BAKERSFIELD, Calif. — It's an industry that, according to the Kern Economic Development Corporation, employs 15,000 people, and drives about 70 percent of Kern County's economic activity, oil and gas.
Recent reports on climate change have left some questioning the role that it will play in California's future. But officials assure it's not going anywhere.
"I think when you talk about the future of oil and gas production in California you have to talk about the challenges we face, which, there's a growing list of those," said Councilmember Willie Rivera, the Director of Regulatory Affairs for California Independent Petroleum Association.
That list, growing because of reports saying that burning fossil fuels is the dominant source of emissions that cause climate change. Democratic front runners like Joe Biden, Elizabeth Warren, and Bernie Sanders have called for radical shifts away from fossil fuels and toward clean energy.
California Governor Gavin Newsom signed six bills in October to move California away from it as well, including one that will block state lands from being used for new federal oil extraction.
"I think the biggest challenge for oil and gas is really this idea that California can exist without it," Rivera said.

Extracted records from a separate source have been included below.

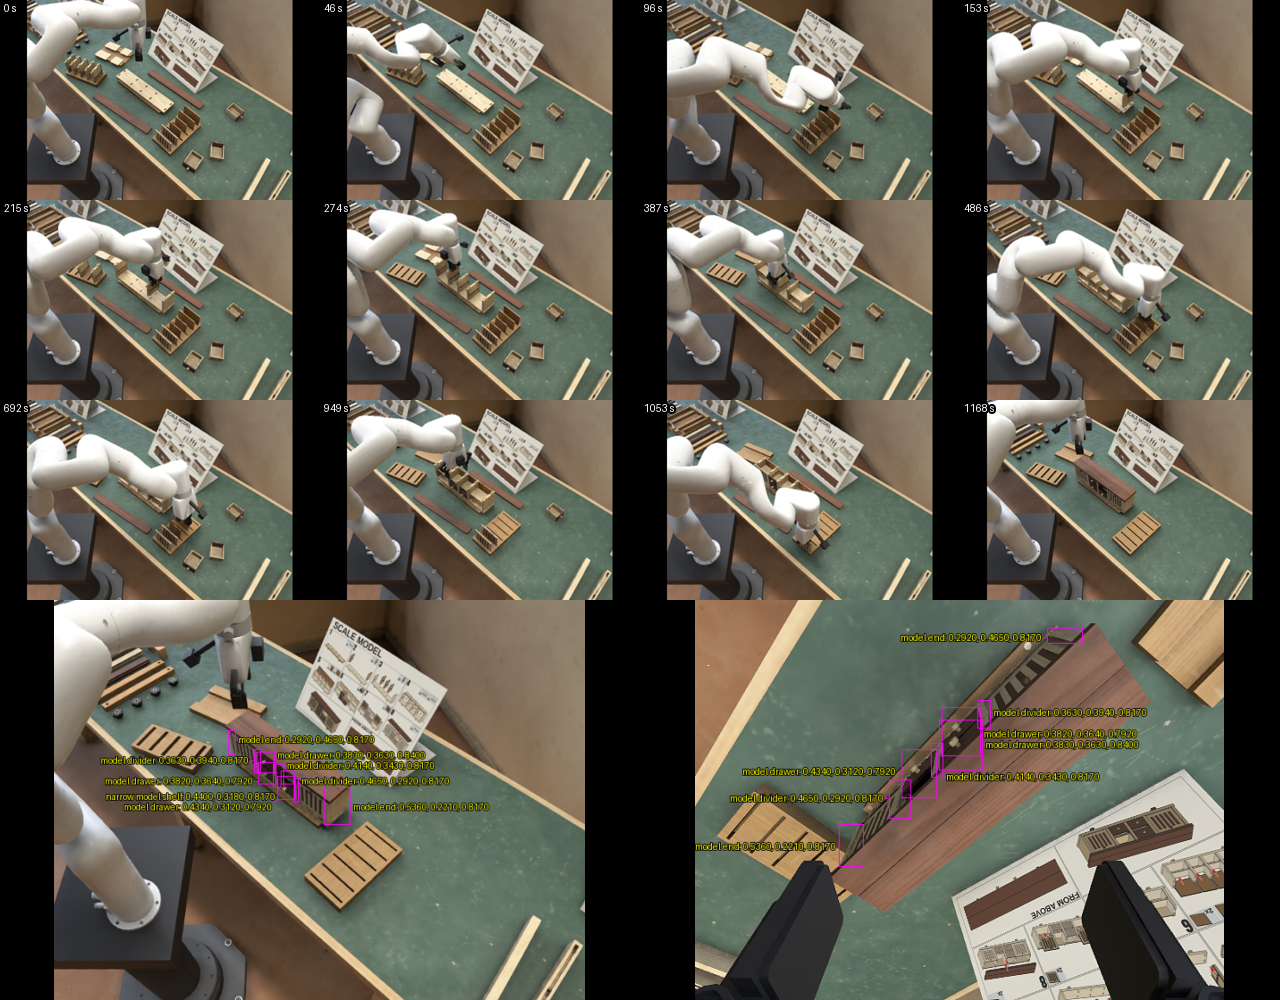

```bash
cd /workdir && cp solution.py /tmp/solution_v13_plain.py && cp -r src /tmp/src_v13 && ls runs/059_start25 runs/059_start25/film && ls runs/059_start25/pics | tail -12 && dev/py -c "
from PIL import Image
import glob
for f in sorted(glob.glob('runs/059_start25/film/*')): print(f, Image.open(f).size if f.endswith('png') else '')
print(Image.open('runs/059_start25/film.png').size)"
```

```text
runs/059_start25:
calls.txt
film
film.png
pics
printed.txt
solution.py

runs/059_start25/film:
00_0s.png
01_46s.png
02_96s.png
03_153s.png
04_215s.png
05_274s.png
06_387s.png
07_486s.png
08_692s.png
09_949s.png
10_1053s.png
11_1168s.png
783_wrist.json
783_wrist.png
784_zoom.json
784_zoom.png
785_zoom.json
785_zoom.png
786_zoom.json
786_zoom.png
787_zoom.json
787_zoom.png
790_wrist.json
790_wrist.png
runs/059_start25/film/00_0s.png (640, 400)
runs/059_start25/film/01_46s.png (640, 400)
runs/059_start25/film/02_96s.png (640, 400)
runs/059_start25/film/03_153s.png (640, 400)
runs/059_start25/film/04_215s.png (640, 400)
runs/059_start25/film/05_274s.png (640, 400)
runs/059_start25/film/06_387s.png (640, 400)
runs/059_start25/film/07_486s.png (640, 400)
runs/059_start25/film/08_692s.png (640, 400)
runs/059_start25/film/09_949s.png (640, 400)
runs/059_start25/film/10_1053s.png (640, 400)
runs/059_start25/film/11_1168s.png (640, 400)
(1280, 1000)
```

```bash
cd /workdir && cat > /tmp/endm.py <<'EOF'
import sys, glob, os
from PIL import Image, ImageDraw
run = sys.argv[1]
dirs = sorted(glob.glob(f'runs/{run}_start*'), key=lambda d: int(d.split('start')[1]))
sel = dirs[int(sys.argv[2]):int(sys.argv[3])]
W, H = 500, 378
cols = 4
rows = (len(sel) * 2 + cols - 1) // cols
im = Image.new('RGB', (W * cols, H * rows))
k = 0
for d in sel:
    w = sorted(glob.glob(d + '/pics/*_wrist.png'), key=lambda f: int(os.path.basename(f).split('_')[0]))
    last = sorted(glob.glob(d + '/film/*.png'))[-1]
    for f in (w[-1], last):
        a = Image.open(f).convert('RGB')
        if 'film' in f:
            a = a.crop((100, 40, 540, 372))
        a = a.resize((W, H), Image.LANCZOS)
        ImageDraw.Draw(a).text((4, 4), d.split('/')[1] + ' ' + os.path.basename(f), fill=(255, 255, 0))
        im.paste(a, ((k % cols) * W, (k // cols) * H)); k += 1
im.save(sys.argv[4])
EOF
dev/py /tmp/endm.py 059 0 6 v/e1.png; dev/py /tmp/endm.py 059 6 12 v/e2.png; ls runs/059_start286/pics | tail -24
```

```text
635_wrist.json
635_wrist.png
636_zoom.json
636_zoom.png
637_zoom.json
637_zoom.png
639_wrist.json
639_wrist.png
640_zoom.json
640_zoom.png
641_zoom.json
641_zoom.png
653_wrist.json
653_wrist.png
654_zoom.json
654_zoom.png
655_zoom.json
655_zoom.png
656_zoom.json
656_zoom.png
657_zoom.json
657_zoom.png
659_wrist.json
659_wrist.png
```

Rivera moderated a panel at Wednesday's annual Kern County Energy Summit, bringing some industry leaders to discuss oil's future in Kern.
"We know there's a role, it's just communicating that in an effective way," said Trem Smith, CEO of the Bakersfield-based Berry Petroleum Company.
In Kern County, 70 percent of the economy is driven by oil prices, and oil accounts for 15,000 jobs, but those on the panel said they're not worried about oil's future.
"We are fortunate, I mean California is blessed with an abundance of resources," said Shawn Kerns, the Executive VP of Operations and Engineering for California Resources Corporation, the largest oil company in the state.
Kerns says the future will likely see his industry evolve toward using oil, along with newer, greener technologies like wind and solar.
"I think you need a combination of everything, you need scale. So, you know, something that can provide the immense amount of energy that Californians need," Kerns said.
Kern County is currently the leading energy provider in California, accounting for about 70 percent of the oil and gas production in the state.